Ancient rocks hold clues to how Earth can sustain life, avoiding a Mars-like fate


Around 2800 kilometres below where you are standing right now, there is a large amount of molten iron swirling around and generating our planet’s magnetic field. This magnetic field may be invisible but it is vital for life on Earth since it shields the planet from streams of radiation from the sun, known as solar wind.

But around 565 million years ago, our planet’s magnetic field decreased to less than ten per cent of its strength today. Then, almost mysteriously, the field regained its strength just before the Cambrian explosion or the “biological big bang” when various phylae and species of multicellular life emerged on earth.

A new paleomagnetic research study published in Nature Communications says that this rejuvenation of the magnetic field happened within the span of a few tens of million years (which is rapid in a geological contact) and also coincided with the formation of Earth’s solid inner core.
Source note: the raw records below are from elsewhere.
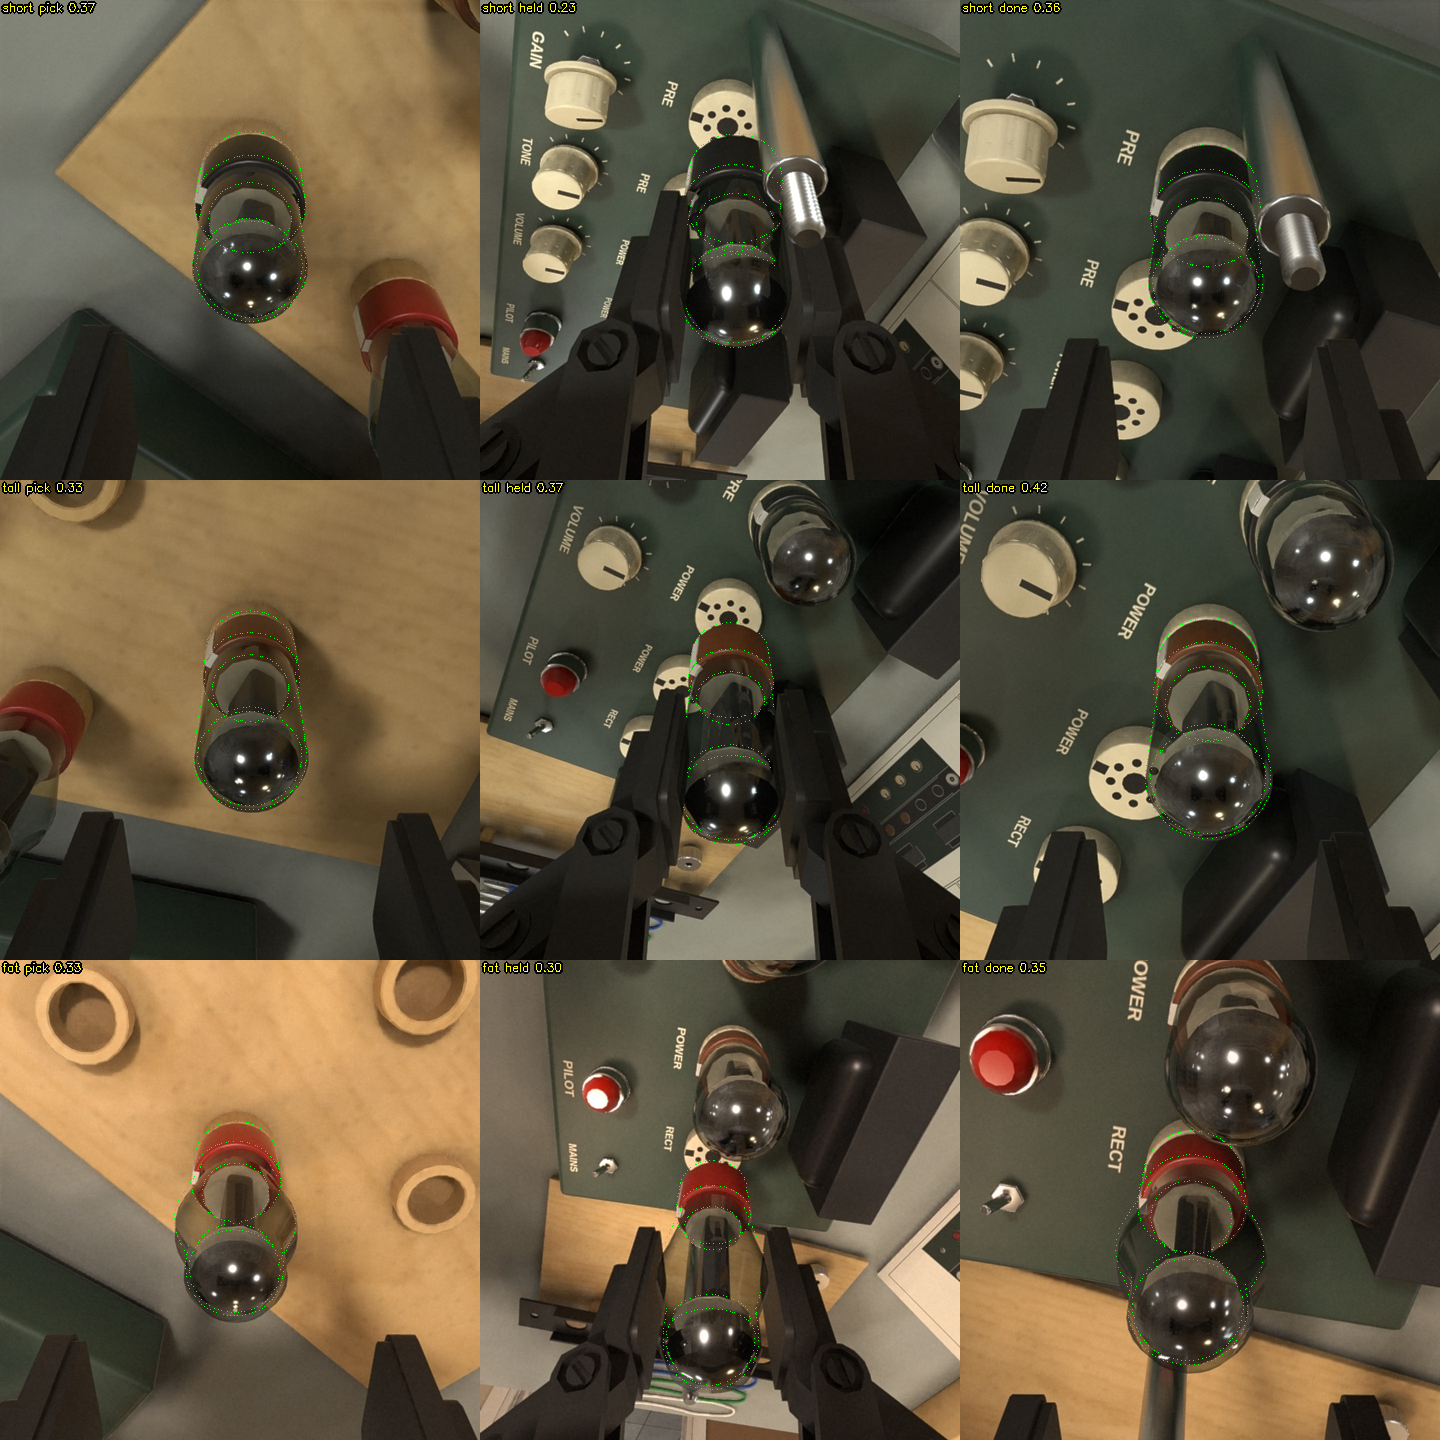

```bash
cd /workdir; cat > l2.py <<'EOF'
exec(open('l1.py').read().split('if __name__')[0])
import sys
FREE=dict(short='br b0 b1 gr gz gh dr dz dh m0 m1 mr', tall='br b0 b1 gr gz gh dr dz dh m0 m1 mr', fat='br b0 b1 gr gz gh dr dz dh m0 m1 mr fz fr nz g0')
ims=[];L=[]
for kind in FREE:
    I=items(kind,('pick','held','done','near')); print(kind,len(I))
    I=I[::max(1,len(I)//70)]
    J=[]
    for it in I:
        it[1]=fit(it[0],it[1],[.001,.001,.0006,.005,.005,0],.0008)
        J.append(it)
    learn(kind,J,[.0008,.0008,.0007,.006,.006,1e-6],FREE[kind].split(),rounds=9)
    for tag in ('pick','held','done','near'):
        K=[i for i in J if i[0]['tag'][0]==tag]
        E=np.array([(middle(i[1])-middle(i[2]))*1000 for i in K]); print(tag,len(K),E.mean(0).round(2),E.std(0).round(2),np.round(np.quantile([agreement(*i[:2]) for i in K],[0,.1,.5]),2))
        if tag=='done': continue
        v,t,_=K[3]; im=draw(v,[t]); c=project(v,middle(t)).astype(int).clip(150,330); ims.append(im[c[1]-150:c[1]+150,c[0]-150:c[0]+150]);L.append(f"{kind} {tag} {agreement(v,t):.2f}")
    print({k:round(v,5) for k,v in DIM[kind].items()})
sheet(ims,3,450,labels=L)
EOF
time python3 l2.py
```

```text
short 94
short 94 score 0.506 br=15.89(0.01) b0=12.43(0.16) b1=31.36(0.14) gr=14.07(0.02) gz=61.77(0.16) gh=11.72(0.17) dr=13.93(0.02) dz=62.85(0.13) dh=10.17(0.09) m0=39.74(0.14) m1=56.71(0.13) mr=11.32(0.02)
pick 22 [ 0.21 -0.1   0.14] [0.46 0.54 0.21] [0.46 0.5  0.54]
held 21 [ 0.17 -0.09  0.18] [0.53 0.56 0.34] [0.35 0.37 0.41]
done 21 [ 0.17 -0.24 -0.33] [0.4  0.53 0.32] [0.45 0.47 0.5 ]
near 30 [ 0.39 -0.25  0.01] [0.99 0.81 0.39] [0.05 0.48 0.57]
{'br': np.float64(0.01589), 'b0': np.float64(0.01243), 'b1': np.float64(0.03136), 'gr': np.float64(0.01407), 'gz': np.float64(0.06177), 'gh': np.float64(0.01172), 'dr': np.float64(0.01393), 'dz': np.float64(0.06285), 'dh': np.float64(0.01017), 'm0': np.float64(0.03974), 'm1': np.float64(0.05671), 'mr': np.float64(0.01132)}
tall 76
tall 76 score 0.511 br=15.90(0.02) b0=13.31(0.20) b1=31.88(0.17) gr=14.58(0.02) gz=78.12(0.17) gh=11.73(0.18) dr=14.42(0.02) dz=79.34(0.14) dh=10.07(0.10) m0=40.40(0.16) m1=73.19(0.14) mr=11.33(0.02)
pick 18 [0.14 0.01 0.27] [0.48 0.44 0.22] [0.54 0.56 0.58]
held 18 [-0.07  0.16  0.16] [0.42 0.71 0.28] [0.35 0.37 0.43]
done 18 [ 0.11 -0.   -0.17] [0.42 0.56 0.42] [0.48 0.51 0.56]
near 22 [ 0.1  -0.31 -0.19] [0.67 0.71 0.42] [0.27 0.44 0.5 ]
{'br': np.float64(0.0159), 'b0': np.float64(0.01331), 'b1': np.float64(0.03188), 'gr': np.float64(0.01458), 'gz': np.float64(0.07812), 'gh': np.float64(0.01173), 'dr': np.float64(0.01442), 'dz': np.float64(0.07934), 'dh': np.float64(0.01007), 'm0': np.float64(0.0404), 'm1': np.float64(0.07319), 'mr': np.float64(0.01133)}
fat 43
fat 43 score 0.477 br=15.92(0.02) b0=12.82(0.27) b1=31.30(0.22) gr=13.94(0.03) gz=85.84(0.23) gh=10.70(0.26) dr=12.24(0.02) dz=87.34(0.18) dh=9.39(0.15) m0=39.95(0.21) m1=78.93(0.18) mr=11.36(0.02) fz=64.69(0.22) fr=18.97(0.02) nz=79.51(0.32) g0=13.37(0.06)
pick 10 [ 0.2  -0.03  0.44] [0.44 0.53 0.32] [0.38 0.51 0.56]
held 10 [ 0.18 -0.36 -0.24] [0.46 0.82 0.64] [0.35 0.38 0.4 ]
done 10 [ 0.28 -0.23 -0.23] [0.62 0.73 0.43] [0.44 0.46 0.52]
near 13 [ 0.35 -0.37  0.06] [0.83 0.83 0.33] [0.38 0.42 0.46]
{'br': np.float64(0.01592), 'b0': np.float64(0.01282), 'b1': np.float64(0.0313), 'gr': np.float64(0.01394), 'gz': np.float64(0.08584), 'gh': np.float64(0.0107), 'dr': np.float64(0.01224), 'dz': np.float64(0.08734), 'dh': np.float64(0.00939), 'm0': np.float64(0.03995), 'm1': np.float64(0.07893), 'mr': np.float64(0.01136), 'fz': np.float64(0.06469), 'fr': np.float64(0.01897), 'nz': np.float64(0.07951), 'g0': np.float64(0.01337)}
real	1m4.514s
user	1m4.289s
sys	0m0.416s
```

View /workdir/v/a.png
This suggests that the core is likely a direct cause of the rejuvenation.

“The inner core is tremendously important. Right before the inner core started to grow, the magnetic field was at the point of collapse, but as soon as the inner core started to grow, the field was regenerated,” said John Tarduno, corresponding author of the paper, in a press statement. Tarduno is the William R. Kenan, Jr. Professor of Geophysics in the Department of Earth and Environmental Sciences and dean of research for Arts, Sciences & Engineering at the University of Rochester.

Our planet’s magnetic field is generated in its outer core, which lies between the Earth’s mantle and the solid inner core. The solid inner core is composed of an outermost inner core and innermost inner core. In the outer core, swirling liquid iron generates electric currents due to a geodynamo process and in turn, these electric currents induce the magnetic field.
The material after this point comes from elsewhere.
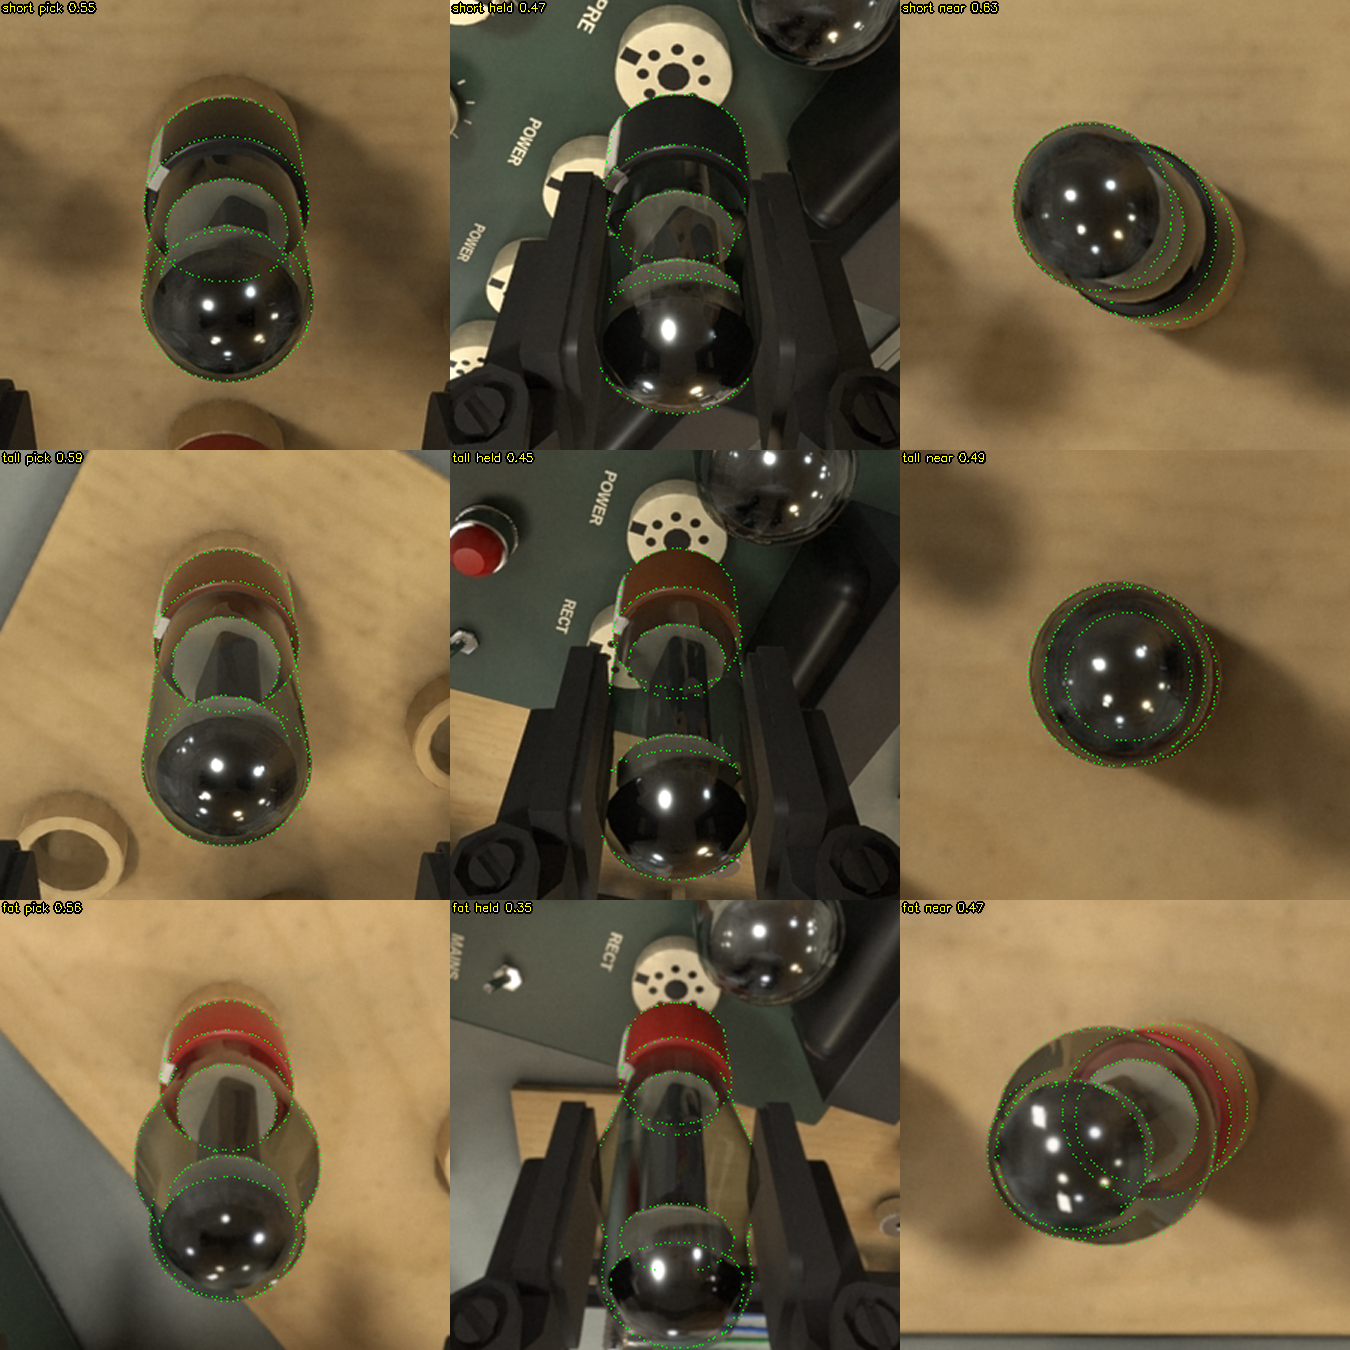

For decades, scientists have been trying to figure out how the Earth’s magnetic field and core have changed throughout or history. But they cannot directly measure the magnetic field due to the location and extreme temperatures of materials in the core. Thankfully, minerals that rise to Earth’s surface from the core contain tiny magnetic particles that lock in the direction and intensity of the magnetic field at the time the minerals cool from their molten state.

To better understand the age and growth of the inner core, Tarduno and his team used a carbon dioxide laser and a superconducting quantum interference device (SQUID) magnetometer to analyse particular mineral crystals from the rock anorthosite. These “feldspar” minerals have minute magnetic needles within them that Tarduno calls “perfect magnetic recorders.”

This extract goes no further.